Выпалил — и тут же спохватился, испуганно уставившись на меня. Лицо его плаксиво сморщилось, бровки изогнулись. Я помедлил, несколько раз глубоко вдохнул и выдохнул, потом спокойно, не повышая голоса произнес:
— А как ты там оказался, в его ванне?
— Мы… — виновато захлопал он длинными ресницами, — мы с ним купались… Я не хотел…
— Чего не хотел — купаться? — я еще достаточно хорошо держался.
— Нет, идти к нему не хотел… Я же обещал тебе… Случайно вышло… И купаться тоже не хотел… Я больше не буду, деда…
Неподалеку стояла скамейка, я подвел Платошу к ней, усадил рядом с собой. Погладил его по спутанным волосам, сумел улыбнуться:
— Я не сержусь на тебя, всякое в жизни бывает, тем более случайно. Но ты мне все подробно расскажи, особенно о том, как вы купались. Ты что, упал, испачкался?
— Я не падал. Дядя Сева сказал, что настоящий мужик должен быть чистым, как солнышко. Кто каждый день душ не принимает, тот неряха-замараха.

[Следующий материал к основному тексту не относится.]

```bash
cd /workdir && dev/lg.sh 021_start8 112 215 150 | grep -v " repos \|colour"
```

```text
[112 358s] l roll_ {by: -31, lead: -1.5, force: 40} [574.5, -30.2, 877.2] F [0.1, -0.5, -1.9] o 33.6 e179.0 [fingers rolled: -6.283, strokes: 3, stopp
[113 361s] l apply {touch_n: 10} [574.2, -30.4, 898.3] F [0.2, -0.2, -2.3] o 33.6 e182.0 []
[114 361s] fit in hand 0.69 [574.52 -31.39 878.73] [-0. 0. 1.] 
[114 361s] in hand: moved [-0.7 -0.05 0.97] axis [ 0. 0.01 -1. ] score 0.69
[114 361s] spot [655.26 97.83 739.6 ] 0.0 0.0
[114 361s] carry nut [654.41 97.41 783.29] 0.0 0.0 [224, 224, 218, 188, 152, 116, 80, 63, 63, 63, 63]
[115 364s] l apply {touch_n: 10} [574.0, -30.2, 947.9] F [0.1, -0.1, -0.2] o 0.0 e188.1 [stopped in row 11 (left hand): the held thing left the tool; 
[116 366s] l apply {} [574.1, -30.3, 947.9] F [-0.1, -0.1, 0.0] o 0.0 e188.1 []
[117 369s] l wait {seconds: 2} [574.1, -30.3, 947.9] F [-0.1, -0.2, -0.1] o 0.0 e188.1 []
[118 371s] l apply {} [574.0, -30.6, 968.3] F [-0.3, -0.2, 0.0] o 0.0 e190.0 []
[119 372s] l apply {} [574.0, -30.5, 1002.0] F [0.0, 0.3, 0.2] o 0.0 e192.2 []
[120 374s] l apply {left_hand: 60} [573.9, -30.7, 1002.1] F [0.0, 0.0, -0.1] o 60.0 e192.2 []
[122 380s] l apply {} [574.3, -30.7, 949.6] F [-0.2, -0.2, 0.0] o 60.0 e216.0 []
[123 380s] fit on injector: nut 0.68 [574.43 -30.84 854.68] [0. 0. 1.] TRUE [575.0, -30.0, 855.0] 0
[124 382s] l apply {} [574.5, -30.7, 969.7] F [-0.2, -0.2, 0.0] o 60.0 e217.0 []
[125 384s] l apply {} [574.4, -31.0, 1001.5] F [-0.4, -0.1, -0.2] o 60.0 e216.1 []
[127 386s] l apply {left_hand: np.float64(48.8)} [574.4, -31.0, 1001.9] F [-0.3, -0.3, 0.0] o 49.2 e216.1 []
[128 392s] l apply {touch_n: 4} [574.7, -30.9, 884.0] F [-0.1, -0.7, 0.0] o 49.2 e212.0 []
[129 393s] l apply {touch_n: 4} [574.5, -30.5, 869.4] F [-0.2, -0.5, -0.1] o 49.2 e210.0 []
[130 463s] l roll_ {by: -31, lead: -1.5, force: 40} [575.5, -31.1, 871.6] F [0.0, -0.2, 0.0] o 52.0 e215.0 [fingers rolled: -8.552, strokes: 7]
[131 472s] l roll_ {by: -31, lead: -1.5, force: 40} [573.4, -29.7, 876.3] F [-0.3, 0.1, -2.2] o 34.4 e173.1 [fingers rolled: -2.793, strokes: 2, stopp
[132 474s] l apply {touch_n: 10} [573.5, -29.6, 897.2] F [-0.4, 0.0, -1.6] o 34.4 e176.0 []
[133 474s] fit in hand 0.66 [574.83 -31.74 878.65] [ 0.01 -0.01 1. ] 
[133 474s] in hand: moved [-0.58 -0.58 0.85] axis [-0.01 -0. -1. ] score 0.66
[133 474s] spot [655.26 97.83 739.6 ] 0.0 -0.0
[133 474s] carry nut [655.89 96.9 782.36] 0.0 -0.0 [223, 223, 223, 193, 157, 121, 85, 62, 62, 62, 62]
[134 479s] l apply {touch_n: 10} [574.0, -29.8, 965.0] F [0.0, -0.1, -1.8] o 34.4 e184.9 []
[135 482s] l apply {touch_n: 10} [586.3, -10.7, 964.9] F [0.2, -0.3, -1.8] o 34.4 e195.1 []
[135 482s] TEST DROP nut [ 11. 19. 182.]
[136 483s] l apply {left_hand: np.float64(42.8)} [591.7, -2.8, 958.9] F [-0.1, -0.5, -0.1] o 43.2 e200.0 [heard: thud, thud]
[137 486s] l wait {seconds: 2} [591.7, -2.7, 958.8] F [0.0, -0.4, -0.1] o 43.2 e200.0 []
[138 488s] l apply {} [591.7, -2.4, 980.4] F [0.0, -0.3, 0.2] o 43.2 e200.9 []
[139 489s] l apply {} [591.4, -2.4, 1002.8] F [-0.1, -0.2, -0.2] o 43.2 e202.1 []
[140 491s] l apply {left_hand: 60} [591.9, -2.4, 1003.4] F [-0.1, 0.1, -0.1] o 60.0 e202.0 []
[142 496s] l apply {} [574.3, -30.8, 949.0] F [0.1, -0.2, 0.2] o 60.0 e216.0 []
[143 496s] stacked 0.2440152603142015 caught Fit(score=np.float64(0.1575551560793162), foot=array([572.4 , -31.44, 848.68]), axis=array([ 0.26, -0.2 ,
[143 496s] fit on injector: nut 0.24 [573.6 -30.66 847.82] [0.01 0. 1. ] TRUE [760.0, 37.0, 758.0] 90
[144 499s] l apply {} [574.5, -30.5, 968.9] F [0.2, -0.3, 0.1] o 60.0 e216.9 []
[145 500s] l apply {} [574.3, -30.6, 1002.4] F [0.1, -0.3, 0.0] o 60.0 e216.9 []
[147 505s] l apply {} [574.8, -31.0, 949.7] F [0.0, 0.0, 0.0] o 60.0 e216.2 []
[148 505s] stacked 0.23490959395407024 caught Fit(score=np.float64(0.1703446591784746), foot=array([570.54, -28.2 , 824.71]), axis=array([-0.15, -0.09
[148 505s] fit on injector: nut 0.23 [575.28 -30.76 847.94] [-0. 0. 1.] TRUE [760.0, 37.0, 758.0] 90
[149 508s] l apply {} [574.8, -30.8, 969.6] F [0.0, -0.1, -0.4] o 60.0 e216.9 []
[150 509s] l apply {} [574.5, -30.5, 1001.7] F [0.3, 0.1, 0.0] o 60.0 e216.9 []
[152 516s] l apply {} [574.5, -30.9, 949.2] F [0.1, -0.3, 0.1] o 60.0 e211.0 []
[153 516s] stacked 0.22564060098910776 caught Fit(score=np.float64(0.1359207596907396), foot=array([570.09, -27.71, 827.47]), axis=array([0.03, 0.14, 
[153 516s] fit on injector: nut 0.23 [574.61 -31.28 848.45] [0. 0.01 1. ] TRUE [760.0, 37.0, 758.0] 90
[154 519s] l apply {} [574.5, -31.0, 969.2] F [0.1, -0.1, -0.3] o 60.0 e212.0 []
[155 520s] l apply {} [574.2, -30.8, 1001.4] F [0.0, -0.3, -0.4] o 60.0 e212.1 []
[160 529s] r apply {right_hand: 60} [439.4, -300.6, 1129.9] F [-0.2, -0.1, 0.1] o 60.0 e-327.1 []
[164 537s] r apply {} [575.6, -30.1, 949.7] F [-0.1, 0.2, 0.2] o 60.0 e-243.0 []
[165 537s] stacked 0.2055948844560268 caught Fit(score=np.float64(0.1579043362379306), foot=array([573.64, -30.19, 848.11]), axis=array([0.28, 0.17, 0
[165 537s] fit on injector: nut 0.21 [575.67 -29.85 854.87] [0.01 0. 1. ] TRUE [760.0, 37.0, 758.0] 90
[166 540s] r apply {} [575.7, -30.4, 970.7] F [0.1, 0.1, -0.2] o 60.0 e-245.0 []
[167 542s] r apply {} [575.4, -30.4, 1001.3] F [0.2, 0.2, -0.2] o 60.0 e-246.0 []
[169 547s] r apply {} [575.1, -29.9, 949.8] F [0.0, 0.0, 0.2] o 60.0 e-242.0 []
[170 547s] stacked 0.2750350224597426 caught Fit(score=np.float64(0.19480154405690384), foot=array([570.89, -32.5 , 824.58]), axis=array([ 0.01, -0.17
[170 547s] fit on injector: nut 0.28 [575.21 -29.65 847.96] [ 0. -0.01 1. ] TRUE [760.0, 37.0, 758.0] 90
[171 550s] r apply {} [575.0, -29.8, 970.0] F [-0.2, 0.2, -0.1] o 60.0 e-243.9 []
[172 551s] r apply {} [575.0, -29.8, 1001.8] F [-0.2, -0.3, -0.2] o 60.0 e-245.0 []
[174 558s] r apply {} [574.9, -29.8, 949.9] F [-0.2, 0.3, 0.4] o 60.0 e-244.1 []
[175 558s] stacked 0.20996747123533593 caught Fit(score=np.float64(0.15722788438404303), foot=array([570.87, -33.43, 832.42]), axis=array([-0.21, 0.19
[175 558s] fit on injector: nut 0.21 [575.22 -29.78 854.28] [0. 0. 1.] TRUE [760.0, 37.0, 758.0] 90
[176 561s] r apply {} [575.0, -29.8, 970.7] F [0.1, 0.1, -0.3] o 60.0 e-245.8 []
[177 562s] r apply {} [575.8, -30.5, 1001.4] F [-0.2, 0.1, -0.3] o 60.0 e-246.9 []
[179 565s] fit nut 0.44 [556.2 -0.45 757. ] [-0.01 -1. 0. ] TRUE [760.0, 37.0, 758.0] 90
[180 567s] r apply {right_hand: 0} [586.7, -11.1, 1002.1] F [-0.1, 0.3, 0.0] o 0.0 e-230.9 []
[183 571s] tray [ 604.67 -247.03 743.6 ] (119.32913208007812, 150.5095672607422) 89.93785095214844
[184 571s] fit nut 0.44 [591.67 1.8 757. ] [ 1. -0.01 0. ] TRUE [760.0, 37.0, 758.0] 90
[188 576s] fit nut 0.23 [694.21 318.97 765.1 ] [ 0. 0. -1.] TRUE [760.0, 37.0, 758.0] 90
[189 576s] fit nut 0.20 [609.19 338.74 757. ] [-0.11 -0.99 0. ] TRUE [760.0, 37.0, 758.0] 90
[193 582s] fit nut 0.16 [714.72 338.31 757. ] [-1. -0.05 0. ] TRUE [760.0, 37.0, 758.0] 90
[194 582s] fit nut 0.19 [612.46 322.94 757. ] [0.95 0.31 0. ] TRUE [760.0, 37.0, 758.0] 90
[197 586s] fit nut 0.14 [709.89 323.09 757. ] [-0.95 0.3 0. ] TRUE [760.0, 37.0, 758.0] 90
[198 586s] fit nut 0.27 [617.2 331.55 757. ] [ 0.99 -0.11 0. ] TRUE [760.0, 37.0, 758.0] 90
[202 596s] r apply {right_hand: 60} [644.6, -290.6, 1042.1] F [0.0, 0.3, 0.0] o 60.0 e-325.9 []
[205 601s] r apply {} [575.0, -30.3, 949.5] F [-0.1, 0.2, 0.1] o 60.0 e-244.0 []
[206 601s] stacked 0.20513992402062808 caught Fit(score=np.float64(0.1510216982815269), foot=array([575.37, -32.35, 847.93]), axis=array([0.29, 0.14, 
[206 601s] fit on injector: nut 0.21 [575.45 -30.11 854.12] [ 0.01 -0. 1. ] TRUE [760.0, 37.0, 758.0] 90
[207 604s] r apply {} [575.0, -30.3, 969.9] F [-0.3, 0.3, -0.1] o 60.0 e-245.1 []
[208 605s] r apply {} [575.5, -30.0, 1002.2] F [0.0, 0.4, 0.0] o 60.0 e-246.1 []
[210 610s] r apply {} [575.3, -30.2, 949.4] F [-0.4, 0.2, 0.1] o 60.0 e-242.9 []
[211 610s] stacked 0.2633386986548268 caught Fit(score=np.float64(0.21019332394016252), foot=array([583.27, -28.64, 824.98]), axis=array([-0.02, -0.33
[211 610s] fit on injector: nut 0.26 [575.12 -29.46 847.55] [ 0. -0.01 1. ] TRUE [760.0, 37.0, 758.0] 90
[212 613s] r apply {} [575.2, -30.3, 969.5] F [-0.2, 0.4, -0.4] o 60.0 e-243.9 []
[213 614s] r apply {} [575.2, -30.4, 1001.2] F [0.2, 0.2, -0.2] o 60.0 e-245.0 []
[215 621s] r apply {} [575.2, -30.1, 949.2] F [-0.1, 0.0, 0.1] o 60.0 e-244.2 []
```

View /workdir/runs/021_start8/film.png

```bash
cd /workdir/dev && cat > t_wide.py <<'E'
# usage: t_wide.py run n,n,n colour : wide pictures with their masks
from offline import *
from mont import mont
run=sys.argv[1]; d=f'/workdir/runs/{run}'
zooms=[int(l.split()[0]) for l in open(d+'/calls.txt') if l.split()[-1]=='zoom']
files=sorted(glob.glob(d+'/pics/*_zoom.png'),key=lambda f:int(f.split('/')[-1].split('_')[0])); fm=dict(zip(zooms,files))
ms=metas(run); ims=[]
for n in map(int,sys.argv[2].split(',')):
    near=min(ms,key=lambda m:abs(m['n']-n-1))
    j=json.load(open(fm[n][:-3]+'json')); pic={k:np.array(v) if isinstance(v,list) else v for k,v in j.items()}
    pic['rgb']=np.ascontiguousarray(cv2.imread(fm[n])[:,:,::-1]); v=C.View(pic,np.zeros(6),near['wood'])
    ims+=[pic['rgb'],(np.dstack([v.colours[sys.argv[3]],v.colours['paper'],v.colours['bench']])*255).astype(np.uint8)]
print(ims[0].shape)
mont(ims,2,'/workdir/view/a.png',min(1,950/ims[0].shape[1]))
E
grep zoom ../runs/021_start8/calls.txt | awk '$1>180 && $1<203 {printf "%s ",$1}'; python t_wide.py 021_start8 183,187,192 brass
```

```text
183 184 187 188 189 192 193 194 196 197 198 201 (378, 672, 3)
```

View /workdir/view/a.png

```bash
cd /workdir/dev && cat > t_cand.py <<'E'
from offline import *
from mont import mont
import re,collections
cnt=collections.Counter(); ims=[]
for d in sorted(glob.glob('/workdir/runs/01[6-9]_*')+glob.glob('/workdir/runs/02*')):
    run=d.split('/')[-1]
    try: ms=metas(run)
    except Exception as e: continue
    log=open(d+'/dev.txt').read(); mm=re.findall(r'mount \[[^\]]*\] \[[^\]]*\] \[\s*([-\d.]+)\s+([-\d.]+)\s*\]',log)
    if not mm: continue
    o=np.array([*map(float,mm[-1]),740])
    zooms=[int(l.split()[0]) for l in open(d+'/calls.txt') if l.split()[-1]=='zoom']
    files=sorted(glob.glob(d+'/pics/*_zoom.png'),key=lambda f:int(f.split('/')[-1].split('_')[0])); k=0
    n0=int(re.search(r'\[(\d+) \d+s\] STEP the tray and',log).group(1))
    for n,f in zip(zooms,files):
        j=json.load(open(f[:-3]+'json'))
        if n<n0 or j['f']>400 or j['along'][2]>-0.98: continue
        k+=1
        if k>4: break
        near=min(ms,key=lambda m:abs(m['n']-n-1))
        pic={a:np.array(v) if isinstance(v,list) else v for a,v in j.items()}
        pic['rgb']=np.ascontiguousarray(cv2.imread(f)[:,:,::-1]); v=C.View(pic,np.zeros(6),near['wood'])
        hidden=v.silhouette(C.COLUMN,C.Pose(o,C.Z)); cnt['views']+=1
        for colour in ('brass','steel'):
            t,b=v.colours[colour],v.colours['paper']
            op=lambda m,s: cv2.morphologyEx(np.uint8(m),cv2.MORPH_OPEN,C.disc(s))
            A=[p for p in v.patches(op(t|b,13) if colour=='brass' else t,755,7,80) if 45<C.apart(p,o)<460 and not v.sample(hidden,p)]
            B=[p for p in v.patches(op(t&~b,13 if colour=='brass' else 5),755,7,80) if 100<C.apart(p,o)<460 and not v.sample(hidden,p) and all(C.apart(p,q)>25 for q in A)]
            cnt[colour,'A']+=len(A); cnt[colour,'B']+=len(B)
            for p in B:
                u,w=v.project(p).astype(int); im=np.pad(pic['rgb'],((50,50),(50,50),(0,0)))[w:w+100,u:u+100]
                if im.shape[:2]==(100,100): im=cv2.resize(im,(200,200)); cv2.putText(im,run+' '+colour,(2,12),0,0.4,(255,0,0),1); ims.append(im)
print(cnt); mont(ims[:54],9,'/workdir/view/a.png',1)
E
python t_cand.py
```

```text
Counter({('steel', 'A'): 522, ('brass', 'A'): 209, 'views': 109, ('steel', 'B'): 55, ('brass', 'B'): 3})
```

А еще он сказал, что мужики, чтобы по-настоящему сдружиться, должны друг другу спины хорошенько мочалкой потереть, старинный русский обычай такой.
— И что, — осторожно спросил я, — тер он тебе спину?
— Тер… — Платоша запнулся, я почувствовал, что дальше об этом говорить ему не хочется, пришел на помощь:
— А он не говорил, что по старинному русскому обычаю надо еще погладить друг друга или поцеловать?
— Ты тоже знаешь? — облегченно вздохнул Платоша. — Только я все равно не люблю целоваться, а у дяди Севы борода колется.
— В губы тебя целовал? — отвел я в сторону взгляд.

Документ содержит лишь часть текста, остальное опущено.